Nestled within the coronary heart of the National Marine Park of Alonnisos Northern Sporades, in a picturesque bay off the coast of Kyra Panagia island, underwater archaeologists are uncovering one of many earliest prehistoric websites on the Aegean islands. Exploration of the shallow seabed surrounding the tiny, uninhabited islet of Agios Petros (St. Peter) have revealed the stays of a submerged Stone Age settlement, relationship again roughly 8,000 years to the second half of the seventh millennium BC, providing valuable perception into the lives of among the first seafaring farmers within the Aegean.
Based by a small but industrious group of farmers, fishermen, and seafarers in a interval generally known as the Early Neolithic (or “New Stone Age”), when the worldwide sea degree was 20 to 30 meters decrease than at current, the settlement of Agios Petros thrived for practically a thousand years earlier than it was ultimately deserted. These early settlers lived in small stone homes and left behind wealthy deposits of artifacts, together with painted pottery, anthropomorphic collectible figurines, and instruments made out of flint, in addition to necessary clues about their weight-reduction plan.

© Hellenic Ministry of Tradition and Sports activities / Ephorate of Underwater Antiquities
The island settlement of Agios Petros website was first excavated within the early Seventies by archaeologist Dimitris Theocharis, then Commissioner of Antiquities of Thessaly. Nonetheless, it wasn’t till 1981 that intensive analysis started, together with the primary underwater survey, underneath the path of Professor Nikos Efstratiou of the Aristotle College of Thessaloniki, in collaboration with the famend British oceanographer Nic Flemming, and members of Cambridge College’s Underwater Exploration Group. Describing its significance, Efstratiou famous, “the truth that the marine settlement of Agios Petros is preserved to this present day on the backside of the Aegean, 1000’s of years after it was based by the primary agricultural teams that arrived in Greece, makes it a particular archaeological website.”
Excavation efforts on and across the islet have unearthed a dozen stone rectangular and arched “apsidal” constructions (homes), two kids’s burial websites, and a spread of artifacts that point out the inhabitants of Agios Petros, which possible numbered a number of household teams, weren’t remoted from the surface world. Due to various kinds of painted and incised ceramics and collectible figurines, the settlement possible traded, immediately or not directly, with neighboring areas comparable to Thessaly on the Greek mainland, the southern Aegean islands, the Balkans, and Anatolia, highlighting the rising cultural networks that crisscrossed the Aegean in the course of the Early Neolithic.

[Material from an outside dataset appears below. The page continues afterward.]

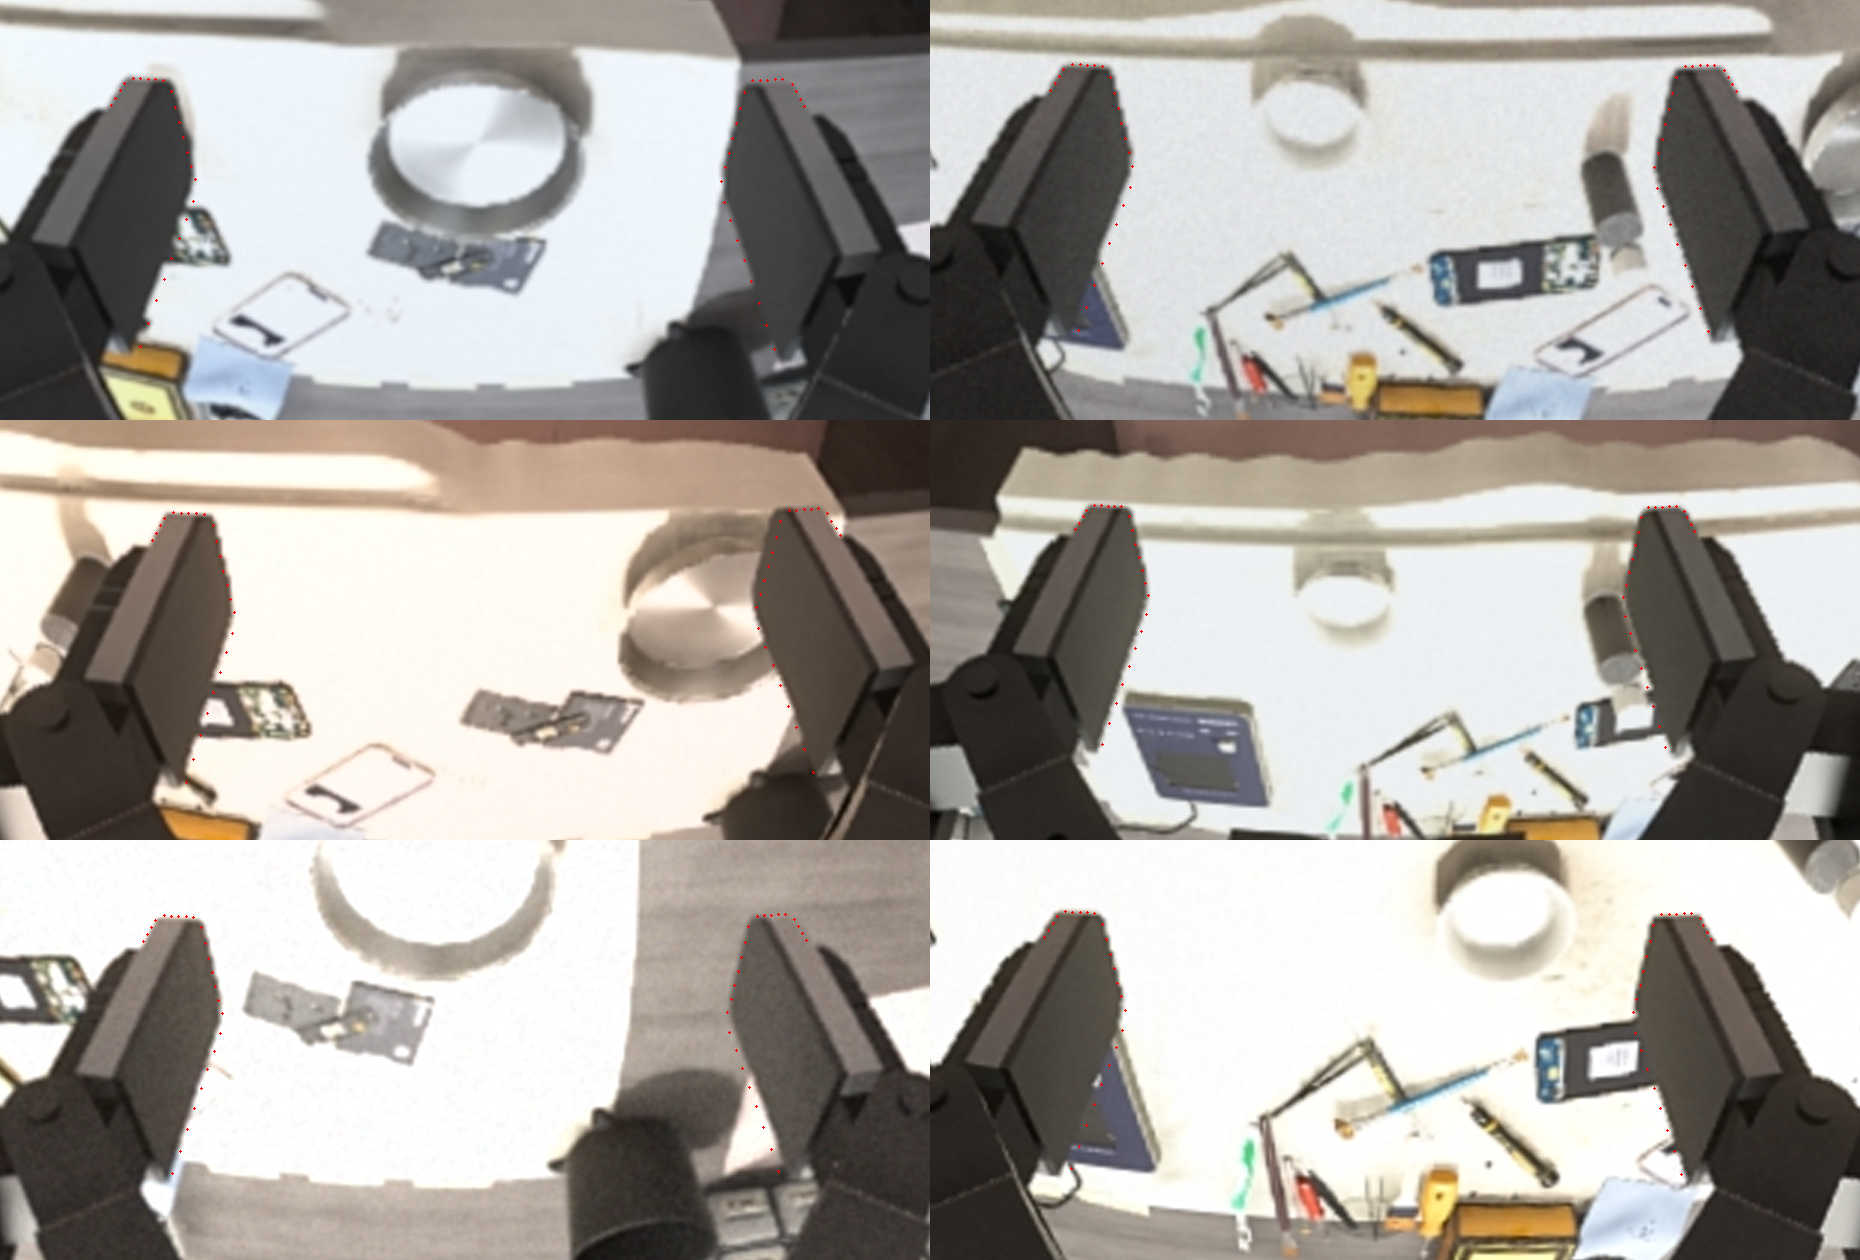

Efstratiou emphasizes the significance of this website within the broader context of the unfold of Neolithic lifeways within the area, noting, “it permits us to research necessary points in regards to the historical past of the island, the habitation within the Aegean, and the pure surroundings that the primary islanders noticed.”
Peeling Again the Layers
In 2021, Efstratiou and his staff launched “Farmers at Sea,” a brand new five-year analysis program (2021-2025) to additional discover the submerged website of Agios Petros, with the assist of the Hellenic Ministry of Tradition’s Ephorate of Underwater Antiquities. Endorsing this newest spherical of analysis, Nic Fleming, who co-directed the primary underwater survey in 1981, stated “New work is required with fashionable strategies and diving gear to seek out the complete extent of the submerged settlement, to excavate sequential stratigraphic layers figuring out the tradition at completely different dates, and to review how the settlement grew to become submerged within the sea.”
Working at depths of 5 to 7 meters, divers have fastidiously documented seen archaeological options and artifacts, together with a number of stone partitions and deposits of pottery.
Earlier terrestrial excavations on the islet revealed meals stays, together with varied species of home animals (sheep, goat, pigs, cows), hunted animals (deer), fish, shellfish, and birds, additional demonstrating the combined economic system that sustained the group. The mixture of looking, animal husbandry, fishing and seafaring made Agios Petros a resilient society, able to adapting to the distinctive challenges of island life. The present venture additionally hopes to uncover additional particulars about the character of early seafaring within the Aegean. As Efstratiou explains, “We’re additionally on the lookout for clues that may enlighten us in regards to the practices of early navigation within the Aegean, such because the kinds of boats utilized by the primary islanders.”
One other intriguing side of the continued analysis is the seek for historical human DNA, which might present new insights into the genetic make-up and origins of the Agios Petros inhabitants. Efstratiou provides, “Analysis is targeted on finding historical human DNA and opening check sections on the factors the place surviving architectural stays have already been recognized.”

© Hellenic Ministry of Tradition and Sports activities / Ephorate of Underwater Antiquities
Rising Seas and the Sinking of Agios Petros
In contrast to different submerged websites within the Mediterranean, the sinking of Agios Petros was not brought on by a sudden geological disaster. As an alternative, the settlement was progressively engulfed by the ocean as water ranges steadily rose within the aftermath of the final Ice Age, prompted by the climatic adjustments that occurred someday round 6,400 BC. “The method of the gradual sinking of the settlement of Agios Petros is a totally pure course of associated to the continual rise of the ocean degree and never on account of some dramatic geological phenomenon,” Efstratiou clarifies. On the time of the settlement’s institution within the late seventh millennium BC, the islet was linked to Kyra Panagia by a peninsula, which is now totally submerged.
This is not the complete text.